Кучер, несмотря на темноту, пустил лошадь рысью, и через полтора часа с вершины горы Бумплиц мы увидели разбросанные по равнине и сверкающие, словно светлячки на поляне, огни столицы кантона Берн.
Через десять минут наш экипаж остановился во дворе гостиницы «Сокол».
XIX
МЕДВЕДИ БЕРНА
На рассвете следующего дня нас разбудил многоголосый гомон толпы. Мы выглянули в окно и увидели, что перед гостиницей раскинулась ярмарка.
Наше недовольство, вызванное этим ранним пробуждением, быстро улетучилось при виде живописной картины, какую являла собой городская площадь, заполненная крестьянами и крестьянками в национальных нарядах.

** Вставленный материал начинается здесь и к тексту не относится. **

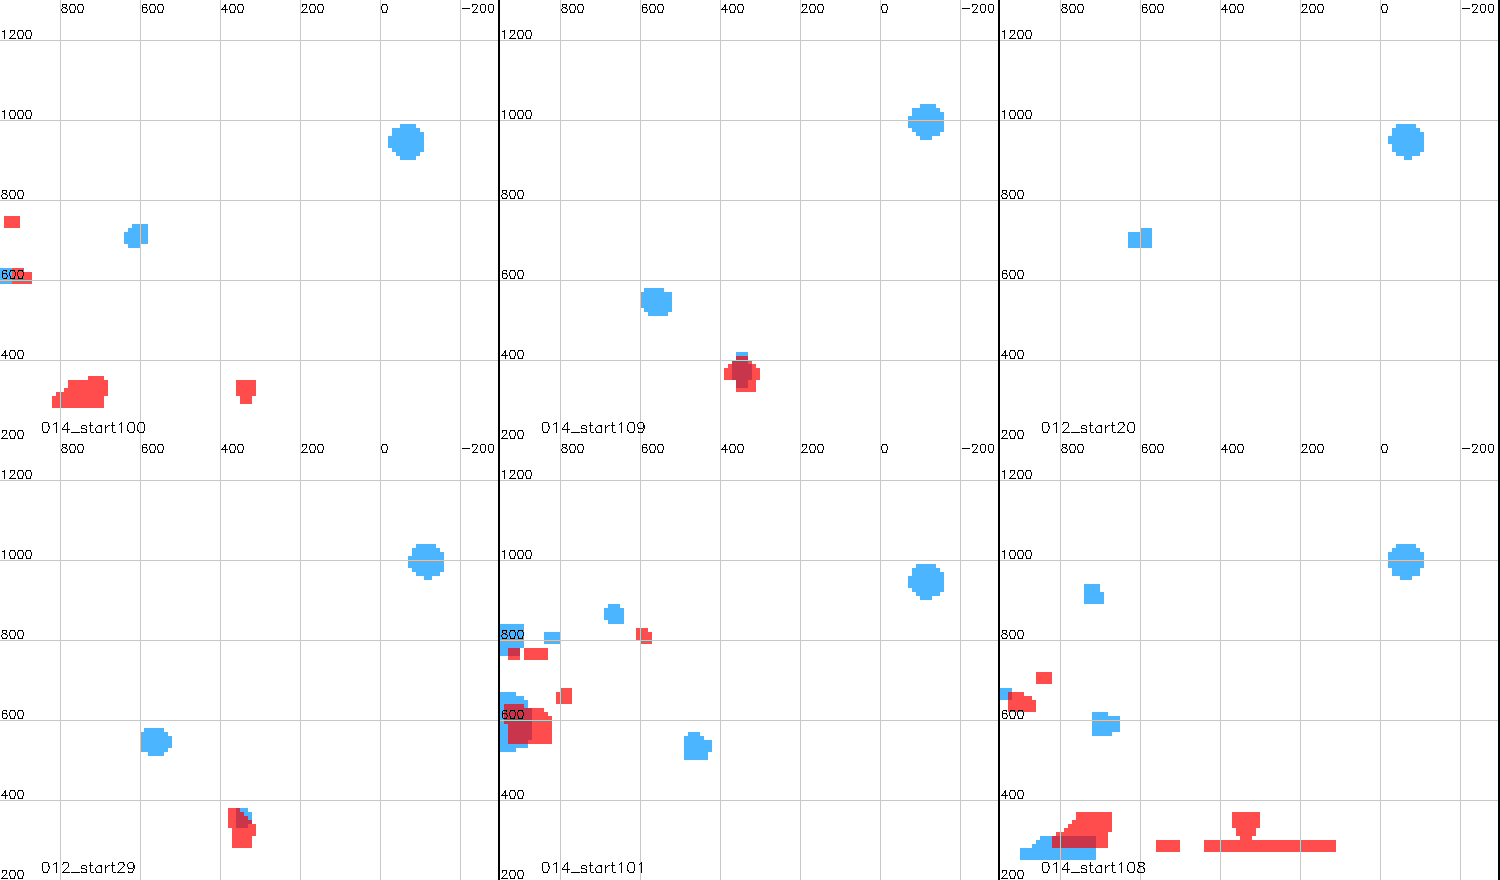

Во время своего путешествия по Швейцарии едва ли не более всего я был разочарован тем, что наши моды покорили не только высшие слои общества, всегда готовые первыми отказаться от обычаев предков, но и народные массы, обычно свято хранящие патриархальные традиции. И когда на виду у меня случай собрал во всеоружии их кокетства самых красивых крестьянок из соседних с Берном кантонов, я, разумеется, счел себя в полной мере вознагражденным за долгое ожидание. Здесь была жительница кантона Во, коротко подстриженная и прятавшая свои розовые щёчки под широкими полями остроконечной соломенной шляпы; женщина из Фрибура, прическа которой состояла из кос, в три ряда закрученных вокруг ничем не покрытой головы; крестьянка из Вале, пришедшая сюда через перевал Гемми, с волосами, уложенными в пучок на затылке, и в отделанной черной бархатной тесьмой шляпке, с которой свисала до самых плеч шитая золотом лента; и наконец, выделявшаяся среди остальных своей грацией и обаянием жительница самого Берна — в маленькой круглой соломенной шапочке золотистого цвета, украшенной цветами, словно клумба, и кокетливо сдвинутой набок, в то время как сзади из-под нее спускались две белокурые косы; она была одета в рубашку с широкими плиссированными рукавами и корсаж, расшитый серебряной нитью, а на шее у нее красовался черный бархатный бант.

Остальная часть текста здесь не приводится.